The stock market doesn't lack liquidity but it lacks confidence. At present the market needs to restore investor confidence. Ordinary investors shouldn't buy in without thinking. They should choose their time to enter after the market stabilizes.

Li Ce, university student

I started to invest in shares in 2013, when I decided to take the Chartered Financial Analysts examination, wanting to learn more about the stock market. The money in my account rose about 30 percent over these years.

In my opinion the market has risen too quickly recently. Financial leveraging is responsible for this crisis. I think that although the government has taken some action to prevent the crisis worsening, it could do more. If the market could calm down and then progress quietly, there would be a solid foundation for China's economic development.

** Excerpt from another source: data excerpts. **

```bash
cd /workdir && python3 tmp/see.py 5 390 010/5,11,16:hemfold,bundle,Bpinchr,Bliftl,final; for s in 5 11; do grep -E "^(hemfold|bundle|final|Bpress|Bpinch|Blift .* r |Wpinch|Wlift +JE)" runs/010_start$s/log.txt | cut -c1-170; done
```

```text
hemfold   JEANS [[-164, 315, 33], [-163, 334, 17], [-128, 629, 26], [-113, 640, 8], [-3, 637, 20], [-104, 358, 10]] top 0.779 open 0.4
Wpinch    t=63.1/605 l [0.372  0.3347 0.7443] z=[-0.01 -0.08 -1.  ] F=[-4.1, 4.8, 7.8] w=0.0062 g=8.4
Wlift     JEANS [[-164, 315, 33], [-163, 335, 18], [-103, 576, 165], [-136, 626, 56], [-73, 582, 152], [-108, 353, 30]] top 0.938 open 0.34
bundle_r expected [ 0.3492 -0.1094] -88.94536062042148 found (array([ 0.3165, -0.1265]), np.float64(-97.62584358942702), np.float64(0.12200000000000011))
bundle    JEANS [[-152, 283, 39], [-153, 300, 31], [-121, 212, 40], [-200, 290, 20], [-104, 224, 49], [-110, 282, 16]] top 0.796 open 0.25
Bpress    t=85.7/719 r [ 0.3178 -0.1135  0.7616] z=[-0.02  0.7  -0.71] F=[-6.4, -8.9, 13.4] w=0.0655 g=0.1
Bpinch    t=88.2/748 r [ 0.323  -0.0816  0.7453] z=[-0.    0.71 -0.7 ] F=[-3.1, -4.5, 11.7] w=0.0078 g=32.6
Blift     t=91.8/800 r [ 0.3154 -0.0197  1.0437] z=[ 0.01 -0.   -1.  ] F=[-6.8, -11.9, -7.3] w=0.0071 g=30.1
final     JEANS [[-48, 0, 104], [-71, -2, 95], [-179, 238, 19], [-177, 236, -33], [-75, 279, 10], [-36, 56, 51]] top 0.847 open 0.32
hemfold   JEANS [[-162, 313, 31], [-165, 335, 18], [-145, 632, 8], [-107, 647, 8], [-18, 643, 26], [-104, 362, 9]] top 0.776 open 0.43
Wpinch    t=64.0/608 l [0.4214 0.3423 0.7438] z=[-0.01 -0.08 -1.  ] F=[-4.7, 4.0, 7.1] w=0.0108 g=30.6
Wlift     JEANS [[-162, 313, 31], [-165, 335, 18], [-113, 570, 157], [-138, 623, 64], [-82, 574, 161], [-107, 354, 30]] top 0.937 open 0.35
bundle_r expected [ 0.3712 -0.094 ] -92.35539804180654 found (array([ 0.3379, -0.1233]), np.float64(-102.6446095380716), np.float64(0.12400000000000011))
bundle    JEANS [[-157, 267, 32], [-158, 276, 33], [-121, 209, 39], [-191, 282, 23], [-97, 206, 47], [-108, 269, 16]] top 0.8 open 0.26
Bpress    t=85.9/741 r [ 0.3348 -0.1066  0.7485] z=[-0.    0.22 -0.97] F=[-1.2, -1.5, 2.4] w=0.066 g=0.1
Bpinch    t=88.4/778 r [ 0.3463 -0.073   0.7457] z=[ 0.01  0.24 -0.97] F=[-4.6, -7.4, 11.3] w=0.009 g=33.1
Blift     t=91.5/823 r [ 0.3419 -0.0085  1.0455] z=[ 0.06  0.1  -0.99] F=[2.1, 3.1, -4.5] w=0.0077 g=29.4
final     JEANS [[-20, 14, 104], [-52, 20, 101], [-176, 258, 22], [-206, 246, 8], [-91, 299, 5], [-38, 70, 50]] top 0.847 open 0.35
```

I think this is an opportunity for me to buy some quality stocks at low prices. Although I have lost some money I won't sell my stocks because I am prepared to hold onto them for a long time.

Jin Qiongjing, wealth management company employee

I have worked in a brokerage for more than eight years. Last year, I left the brokerage and joined a wealth management company and am in charge of sales.

I entered the stock market in 2005. Over the years I have invested a total of 200,000 yuan in the market.

I used financial leveraging, like margin trading and security financing, to invest. I also used margin trading from outside the brokerage in my stock investments. When the market reached its high point, I had almost 2 million yuan in my stock account.

Just before the Chinese New Year in February, I felt that the risks had grown too much so I withdrew my 200,000 yuan principal and left my profits and the financial leverages in my account. But when the market slumped, my profits were de-leveraged. Now I only have about 200,000 yuan in profit.

From my experience as a broker, I think the market is even worse than I anticipated. Even though I might lose all the profits I had it will be like a dream and it won't matter. I won't sell or buy more.